Transcranial Magnetic StimulationThis news may point out new insights about functioning of our brain during anesthesia. A new study from the University of Wisconsin School of Medicine and Public Health led by expert brain researcher Fabio Ferrarelli, claims that the brains of individuals under anesthesia appear to react to stimuli as they behave in the deepest part of sleep. This appears to lend credence to a budding hypothesis of consciousness and proposing a new technique to evaluate loss of consciousness in conditions like coma.

The group gave the anesthetic midazolam, usually applied at lower doses in ‘conscious sedation’ processes like colonoscopies to participants. Then they utilized transcranial magnetic stimulation (TMS), a noninvasive method to fuel the brain cortical neurons from the scalp, in amalgamation with electroencephalography (EEG), which documented the TMS-evoked brain reactions. What they discovered seems to be a pattern that appears much as it does when the brain is in deep, non-rapid eye movement (non-REM) sleep, a different condition when consciousness fades.

Co-author and consciousness expert Giulio Tononi, MD, PhD, believes that when the brain may be out cold it is said to lose the connectivity that appears to trigger the synchronized, yet discriminated reactions to electrical stimuli viewed when the brain is awake or in REM sleep.
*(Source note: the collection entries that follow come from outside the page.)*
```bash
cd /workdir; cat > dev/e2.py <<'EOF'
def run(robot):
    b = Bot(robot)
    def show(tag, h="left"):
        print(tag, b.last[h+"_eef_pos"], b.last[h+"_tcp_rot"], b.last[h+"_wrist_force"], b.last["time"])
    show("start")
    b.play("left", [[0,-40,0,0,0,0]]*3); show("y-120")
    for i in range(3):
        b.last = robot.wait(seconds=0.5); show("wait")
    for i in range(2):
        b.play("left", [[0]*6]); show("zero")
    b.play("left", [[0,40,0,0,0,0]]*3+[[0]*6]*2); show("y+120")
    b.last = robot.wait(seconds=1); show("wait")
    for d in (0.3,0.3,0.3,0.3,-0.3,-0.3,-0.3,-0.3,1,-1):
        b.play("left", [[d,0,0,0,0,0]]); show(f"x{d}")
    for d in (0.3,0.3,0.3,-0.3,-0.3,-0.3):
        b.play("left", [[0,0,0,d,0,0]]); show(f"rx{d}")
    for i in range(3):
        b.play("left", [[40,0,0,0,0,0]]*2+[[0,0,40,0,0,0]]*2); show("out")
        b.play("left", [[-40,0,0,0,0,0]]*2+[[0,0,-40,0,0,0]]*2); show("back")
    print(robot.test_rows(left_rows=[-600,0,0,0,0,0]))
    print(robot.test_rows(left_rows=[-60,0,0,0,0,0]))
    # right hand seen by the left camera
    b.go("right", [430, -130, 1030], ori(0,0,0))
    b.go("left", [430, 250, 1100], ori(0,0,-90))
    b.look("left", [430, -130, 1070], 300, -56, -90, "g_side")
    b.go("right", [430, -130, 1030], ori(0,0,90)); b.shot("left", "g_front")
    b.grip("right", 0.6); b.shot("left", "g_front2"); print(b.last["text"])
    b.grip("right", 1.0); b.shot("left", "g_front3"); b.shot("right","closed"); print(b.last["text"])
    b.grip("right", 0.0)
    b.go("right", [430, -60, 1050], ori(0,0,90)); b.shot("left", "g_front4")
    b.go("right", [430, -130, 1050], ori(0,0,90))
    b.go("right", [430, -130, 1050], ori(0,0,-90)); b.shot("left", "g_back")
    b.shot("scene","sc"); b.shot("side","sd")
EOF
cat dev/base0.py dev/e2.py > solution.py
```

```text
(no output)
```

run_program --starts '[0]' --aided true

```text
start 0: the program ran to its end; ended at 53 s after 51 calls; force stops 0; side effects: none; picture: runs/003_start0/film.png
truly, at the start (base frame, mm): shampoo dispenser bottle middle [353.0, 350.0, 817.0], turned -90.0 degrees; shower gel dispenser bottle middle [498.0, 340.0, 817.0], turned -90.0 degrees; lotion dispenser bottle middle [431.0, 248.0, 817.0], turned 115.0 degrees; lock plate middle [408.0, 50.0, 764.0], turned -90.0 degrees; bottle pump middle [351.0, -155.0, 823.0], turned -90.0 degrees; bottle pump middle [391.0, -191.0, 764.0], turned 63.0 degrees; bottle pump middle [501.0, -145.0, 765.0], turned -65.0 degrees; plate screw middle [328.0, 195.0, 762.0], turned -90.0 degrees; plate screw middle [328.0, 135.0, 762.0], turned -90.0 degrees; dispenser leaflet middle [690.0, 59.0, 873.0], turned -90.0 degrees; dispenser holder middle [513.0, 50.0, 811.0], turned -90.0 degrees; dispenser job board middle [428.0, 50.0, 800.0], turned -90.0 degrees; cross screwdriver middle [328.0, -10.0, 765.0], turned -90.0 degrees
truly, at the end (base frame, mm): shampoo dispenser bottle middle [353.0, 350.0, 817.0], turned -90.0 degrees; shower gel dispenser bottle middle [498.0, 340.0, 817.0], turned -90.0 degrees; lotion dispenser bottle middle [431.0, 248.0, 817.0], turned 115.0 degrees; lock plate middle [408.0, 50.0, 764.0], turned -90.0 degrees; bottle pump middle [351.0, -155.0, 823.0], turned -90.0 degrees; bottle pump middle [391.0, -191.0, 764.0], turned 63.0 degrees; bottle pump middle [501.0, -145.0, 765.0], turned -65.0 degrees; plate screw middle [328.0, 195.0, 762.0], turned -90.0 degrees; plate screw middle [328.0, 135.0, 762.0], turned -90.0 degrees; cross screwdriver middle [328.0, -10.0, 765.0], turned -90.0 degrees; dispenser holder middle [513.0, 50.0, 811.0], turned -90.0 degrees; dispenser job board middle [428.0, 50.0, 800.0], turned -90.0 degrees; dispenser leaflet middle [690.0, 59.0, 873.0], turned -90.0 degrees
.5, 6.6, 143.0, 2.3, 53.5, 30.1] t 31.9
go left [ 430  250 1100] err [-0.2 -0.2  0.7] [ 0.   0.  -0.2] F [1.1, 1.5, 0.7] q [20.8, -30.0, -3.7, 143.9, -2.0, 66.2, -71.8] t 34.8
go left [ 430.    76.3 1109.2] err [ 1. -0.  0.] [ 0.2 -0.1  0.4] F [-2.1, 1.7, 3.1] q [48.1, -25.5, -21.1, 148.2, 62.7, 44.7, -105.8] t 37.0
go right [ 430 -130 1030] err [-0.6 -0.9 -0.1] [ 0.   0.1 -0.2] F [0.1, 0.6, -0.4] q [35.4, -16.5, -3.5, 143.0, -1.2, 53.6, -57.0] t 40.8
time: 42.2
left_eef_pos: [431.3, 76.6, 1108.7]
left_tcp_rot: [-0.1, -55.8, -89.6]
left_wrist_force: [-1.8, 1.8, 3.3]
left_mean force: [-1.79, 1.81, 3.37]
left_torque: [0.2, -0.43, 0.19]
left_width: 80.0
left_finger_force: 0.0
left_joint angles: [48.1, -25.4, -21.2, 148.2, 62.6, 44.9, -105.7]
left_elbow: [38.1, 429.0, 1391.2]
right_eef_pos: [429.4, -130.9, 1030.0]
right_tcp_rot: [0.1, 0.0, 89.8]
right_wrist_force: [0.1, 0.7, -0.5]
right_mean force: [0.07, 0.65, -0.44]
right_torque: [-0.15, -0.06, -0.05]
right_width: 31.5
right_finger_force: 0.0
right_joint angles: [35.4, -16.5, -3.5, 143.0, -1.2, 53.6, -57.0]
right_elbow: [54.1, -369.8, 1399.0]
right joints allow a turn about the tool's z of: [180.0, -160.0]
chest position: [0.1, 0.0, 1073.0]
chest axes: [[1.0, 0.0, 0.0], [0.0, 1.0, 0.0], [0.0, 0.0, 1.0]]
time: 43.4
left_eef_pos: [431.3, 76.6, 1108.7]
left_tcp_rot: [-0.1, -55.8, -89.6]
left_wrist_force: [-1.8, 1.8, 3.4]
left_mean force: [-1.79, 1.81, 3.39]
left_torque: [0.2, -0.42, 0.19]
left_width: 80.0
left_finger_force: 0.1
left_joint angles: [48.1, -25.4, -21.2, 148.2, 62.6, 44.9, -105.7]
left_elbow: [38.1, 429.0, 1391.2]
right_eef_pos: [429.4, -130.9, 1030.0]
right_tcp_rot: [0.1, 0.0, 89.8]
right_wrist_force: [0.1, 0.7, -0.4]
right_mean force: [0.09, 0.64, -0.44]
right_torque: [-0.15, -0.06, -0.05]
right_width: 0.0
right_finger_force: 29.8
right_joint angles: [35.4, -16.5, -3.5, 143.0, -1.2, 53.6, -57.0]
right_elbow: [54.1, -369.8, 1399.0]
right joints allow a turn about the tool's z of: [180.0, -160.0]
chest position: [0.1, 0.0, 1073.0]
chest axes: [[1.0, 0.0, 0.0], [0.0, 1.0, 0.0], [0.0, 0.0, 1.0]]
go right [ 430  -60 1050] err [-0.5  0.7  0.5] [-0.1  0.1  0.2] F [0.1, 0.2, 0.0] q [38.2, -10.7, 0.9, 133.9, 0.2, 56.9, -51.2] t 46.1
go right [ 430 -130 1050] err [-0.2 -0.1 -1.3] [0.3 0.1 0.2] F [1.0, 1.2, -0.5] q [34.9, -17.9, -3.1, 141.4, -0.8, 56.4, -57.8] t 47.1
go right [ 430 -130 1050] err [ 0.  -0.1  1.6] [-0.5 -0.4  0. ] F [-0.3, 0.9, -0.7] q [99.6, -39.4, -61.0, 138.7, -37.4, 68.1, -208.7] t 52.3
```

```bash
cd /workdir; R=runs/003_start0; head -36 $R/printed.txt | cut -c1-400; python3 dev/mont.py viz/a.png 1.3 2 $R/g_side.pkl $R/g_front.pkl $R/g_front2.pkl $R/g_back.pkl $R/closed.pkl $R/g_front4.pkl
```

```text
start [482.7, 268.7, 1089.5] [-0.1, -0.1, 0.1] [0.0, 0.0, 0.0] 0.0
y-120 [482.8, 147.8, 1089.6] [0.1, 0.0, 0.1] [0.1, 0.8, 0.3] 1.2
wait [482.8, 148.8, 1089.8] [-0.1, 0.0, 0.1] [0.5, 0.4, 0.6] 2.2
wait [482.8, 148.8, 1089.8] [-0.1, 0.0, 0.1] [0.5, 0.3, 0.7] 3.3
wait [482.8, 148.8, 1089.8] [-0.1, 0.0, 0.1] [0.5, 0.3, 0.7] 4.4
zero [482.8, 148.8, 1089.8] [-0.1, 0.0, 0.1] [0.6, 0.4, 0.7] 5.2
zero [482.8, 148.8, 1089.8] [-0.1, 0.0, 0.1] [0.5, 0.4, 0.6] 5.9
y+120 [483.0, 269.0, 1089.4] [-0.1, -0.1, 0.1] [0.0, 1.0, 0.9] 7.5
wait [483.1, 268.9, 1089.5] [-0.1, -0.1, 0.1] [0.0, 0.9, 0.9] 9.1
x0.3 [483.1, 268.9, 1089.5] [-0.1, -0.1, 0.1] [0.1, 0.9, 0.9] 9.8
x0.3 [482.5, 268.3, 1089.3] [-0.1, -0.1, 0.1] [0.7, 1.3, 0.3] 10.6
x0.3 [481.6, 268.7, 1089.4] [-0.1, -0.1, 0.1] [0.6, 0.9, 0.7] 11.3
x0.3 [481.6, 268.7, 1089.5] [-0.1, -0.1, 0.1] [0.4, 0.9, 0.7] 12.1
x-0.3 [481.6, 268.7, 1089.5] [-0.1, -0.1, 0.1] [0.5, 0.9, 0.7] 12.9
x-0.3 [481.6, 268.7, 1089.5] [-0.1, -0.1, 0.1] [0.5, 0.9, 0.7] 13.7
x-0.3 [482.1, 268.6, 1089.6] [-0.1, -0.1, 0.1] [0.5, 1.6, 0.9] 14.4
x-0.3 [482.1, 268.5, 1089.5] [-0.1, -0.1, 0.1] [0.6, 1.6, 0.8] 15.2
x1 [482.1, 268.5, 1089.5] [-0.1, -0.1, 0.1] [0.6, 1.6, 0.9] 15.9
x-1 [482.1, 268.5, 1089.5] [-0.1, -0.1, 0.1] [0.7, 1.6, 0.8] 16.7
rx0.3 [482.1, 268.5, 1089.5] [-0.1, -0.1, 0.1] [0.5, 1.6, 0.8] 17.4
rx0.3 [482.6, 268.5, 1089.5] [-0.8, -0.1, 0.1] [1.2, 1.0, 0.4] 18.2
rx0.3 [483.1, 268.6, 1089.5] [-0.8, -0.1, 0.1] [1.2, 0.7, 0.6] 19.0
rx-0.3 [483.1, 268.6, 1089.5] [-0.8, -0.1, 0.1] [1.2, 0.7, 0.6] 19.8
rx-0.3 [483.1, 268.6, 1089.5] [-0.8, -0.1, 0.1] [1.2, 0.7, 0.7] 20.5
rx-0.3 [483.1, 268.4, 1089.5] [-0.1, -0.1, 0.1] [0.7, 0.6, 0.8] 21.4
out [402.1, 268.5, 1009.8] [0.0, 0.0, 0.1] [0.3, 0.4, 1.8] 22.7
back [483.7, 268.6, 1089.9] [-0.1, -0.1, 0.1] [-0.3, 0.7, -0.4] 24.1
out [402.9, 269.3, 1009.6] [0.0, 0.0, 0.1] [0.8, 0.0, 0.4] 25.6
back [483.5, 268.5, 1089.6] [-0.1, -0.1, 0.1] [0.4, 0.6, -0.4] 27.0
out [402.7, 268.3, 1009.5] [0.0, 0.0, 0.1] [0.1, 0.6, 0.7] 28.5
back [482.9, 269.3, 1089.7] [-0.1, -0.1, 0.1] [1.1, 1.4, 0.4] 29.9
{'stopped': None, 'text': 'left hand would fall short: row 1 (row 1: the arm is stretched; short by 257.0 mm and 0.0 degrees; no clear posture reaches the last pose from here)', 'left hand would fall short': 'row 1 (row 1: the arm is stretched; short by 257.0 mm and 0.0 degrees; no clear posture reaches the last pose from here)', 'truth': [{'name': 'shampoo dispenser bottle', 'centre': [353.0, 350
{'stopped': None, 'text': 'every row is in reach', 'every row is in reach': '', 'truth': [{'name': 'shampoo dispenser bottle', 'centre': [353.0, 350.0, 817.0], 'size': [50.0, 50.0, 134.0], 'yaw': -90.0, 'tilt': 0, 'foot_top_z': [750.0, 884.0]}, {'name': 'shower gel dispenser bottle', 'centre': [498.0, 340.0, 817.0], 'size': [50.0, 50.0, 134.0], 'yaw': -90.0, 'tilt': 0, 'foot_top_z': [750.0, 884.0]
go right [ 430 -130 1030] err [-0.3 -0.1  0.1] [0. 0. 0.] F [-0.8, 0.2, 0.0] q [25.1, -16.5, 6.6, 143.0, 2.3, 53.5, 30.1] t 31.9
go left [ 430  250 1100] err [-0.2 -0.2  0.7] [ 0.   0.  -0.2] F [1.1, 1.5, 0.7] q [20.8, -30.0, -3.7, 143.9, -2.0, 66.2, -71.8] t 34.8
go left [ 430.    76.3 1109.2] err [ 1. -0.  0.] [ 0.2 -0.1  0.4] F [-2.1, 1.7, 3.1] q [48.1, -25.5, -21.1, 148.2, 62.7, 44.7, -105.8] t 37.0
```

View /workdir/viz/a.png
The group’s former studies apparently illustrated the dissimilarities between the sleeping and awake brain.

Tononi, professor of psychiatry, commented, “Based on a theory about how consciousness is generated, we expect to see a response that is both integrated and differentiated when the brain is conscious. When there is a loss of consciousness, either due to sleep or anesthesia, the response is radically different. We see a stereotyped burst of activity that remains localized and fades quickly.”
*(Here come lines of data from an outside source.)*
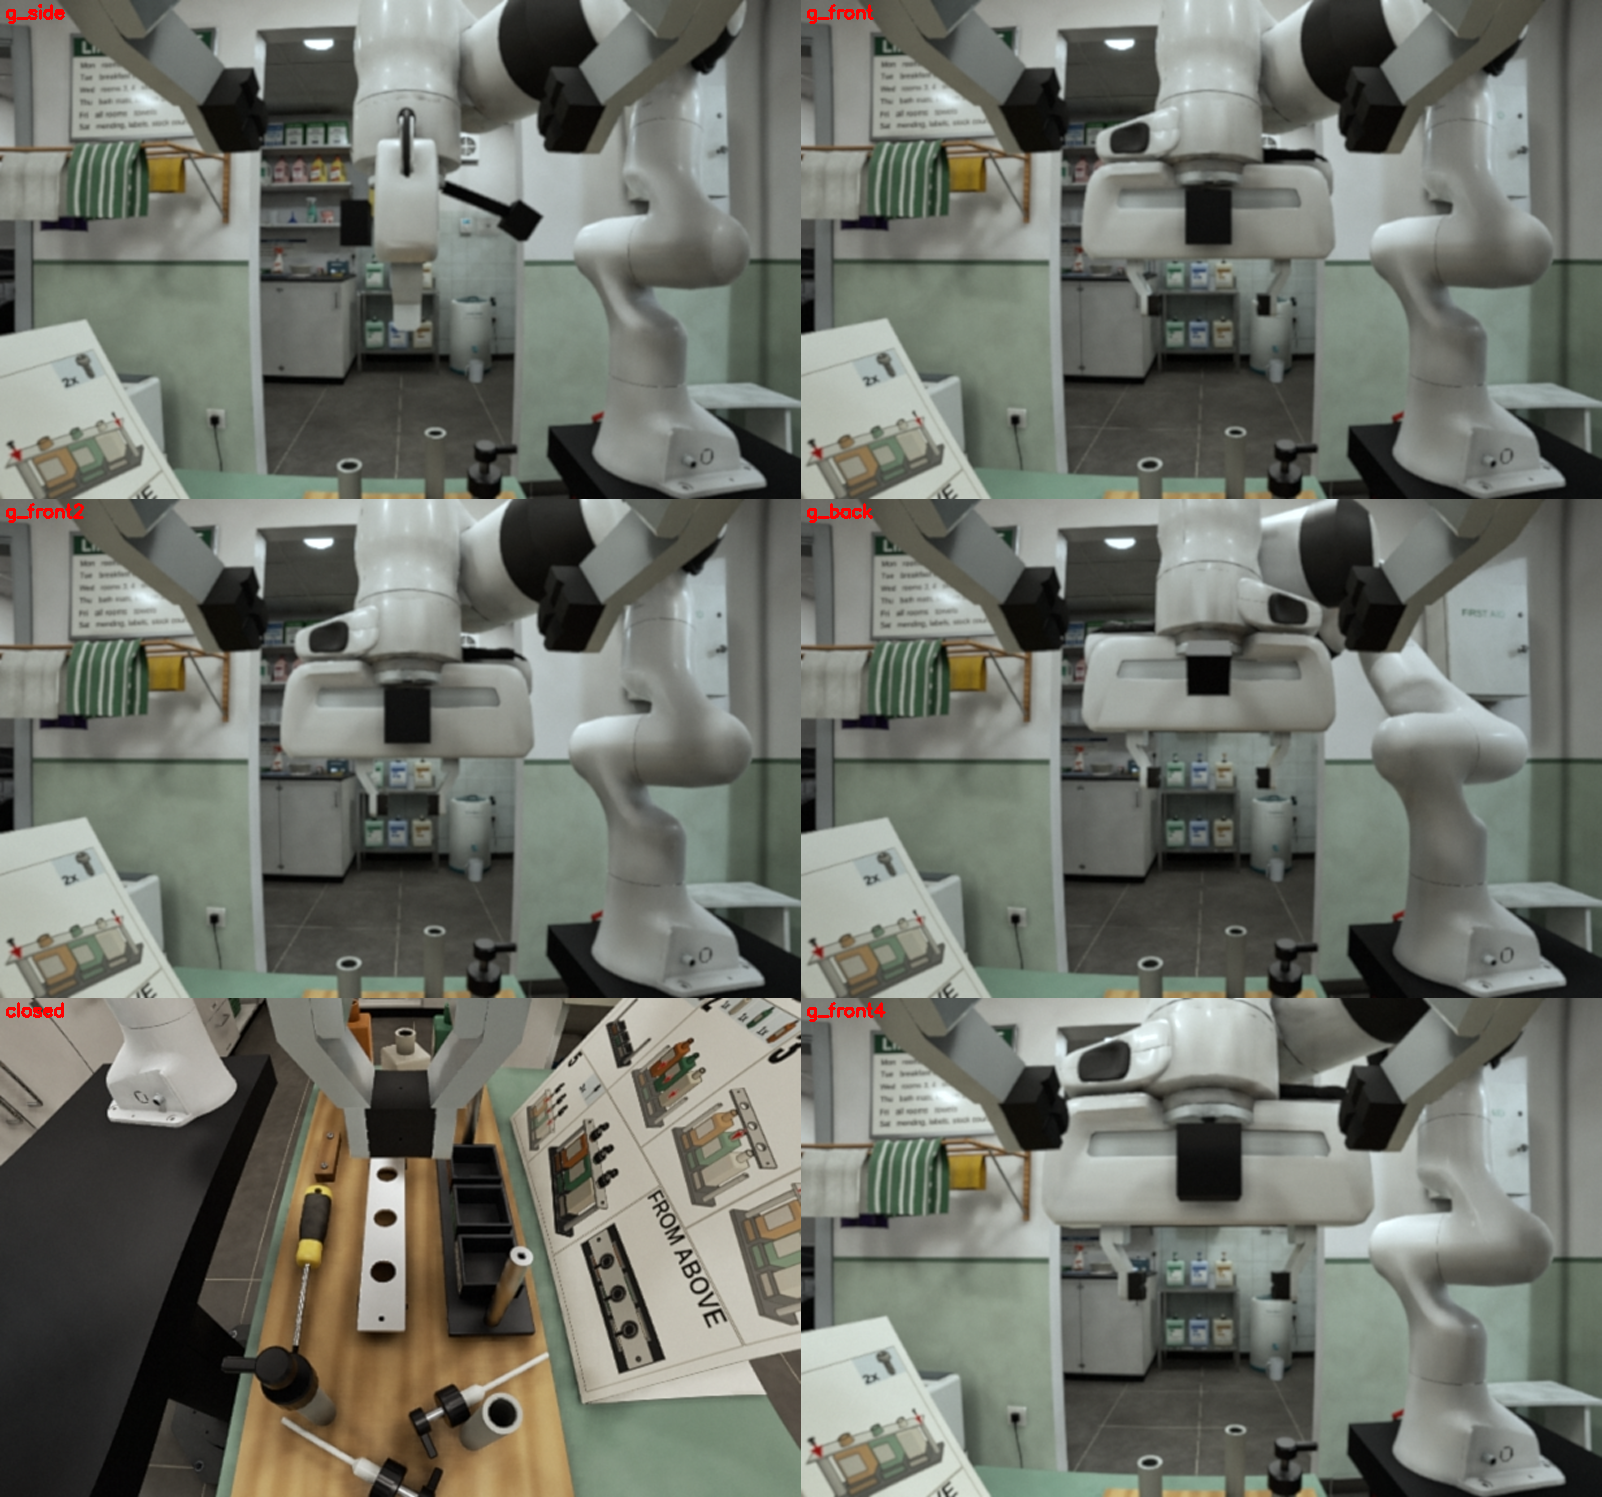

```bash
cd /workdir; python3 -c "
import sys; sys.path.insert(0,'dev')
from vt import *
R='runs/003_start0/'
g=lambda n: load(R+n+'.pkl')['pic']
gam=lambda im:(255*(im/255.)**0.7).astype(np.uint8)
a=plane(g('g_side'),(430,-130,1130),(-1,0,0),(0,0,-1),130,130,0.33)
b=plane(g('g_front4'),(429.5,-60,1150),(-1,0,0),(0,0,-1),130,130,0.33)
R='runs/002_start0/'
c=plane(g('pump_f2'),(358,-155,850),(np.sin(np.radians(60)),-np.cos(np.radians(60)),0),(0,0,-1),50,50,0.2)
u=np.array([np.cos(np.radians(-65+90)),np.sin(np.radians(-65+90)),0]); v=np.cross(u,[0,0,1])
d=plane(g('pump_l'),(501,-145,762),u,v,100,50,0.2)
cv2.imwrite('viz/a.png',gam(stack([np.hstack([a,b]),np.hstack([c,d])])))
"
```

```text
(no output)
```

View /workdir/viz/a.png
The team is of the opinion that the reaction patterns noted in the awake brain, typified by ongoing activations moving over time to diverse cortical areas, appear to mirror the connectivity of the cortical regions generated by TMS. This may be because when we are awake, the cortex could be implicated in several activities which seem to need a steady communication between diverse cortical regions. But in the unconscious brain, this connectivity may be momentarily lost, and consequently the TMS-evoked brain responses apparently stay localized.

Co-author Robert Pearce, MD, PhD, chair and professor of anesthesiology at the UW School of Medicine and Public Health mentioned that is may be remarkable that the cortical reactions under anesthesia could be comparable to alterations observed during natural sleep.
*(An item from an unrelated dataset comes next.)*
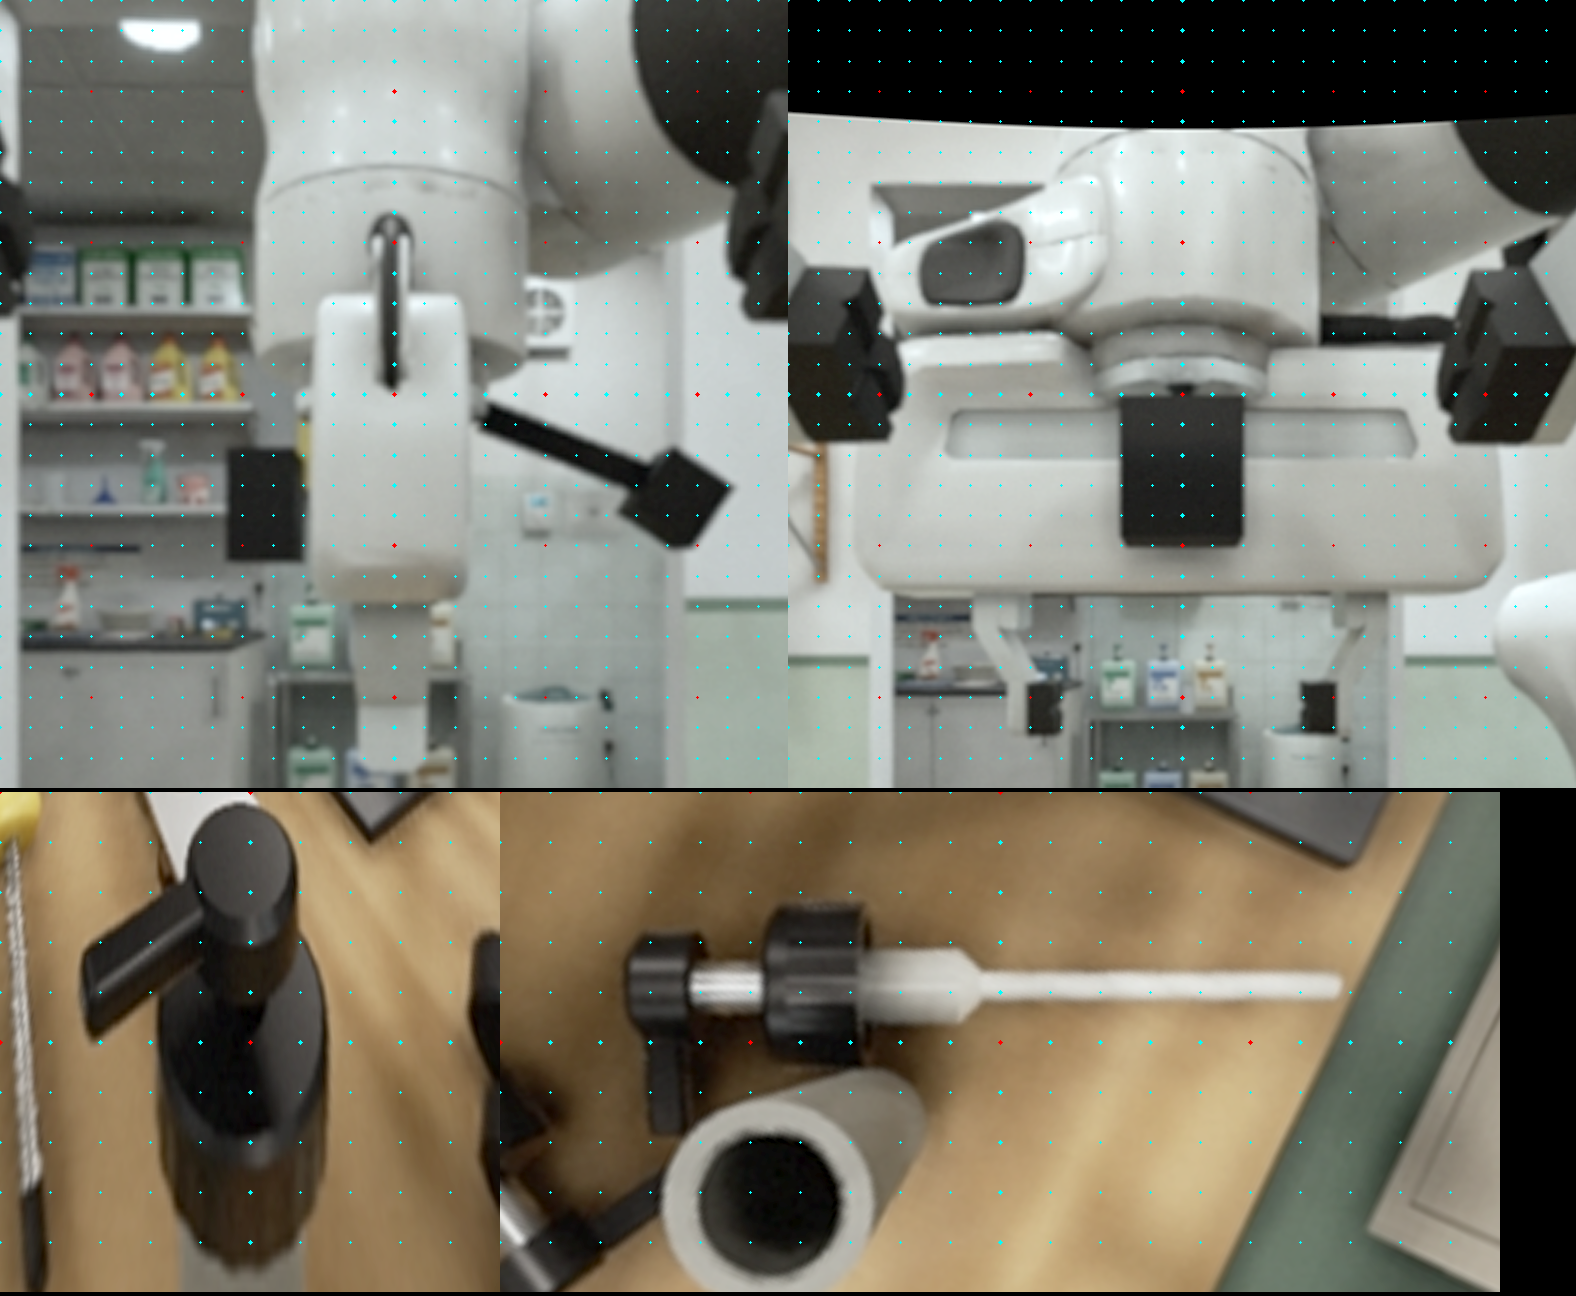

Pearce remarked, “The idea that some anesthetics ‘hijack’ the natural sleep-promoting centers was proposed recently by others. While our present findings do not directly confirm this hypothesis, they are consistent with a set of shared mechanisms. That is, that the loss of functional connectivity between brain regions is a characteristic that sleep and anesthesia share, and that we think might be causal in the loss of consciousness in both cases.”

Tononi is of the opinion that a related examination of cortical connectivity may be applied to supply a non-invasive means to check an unresponsive patient for consciousness during anesthesia or in medical conditions like coma. Present tests apparently depend partially on clinical observations, and could be modified by drugs or medical conditions that seem to render an otherwise conscious patient to not respond.

The study was published in the Proceedings of the National Academy of Science.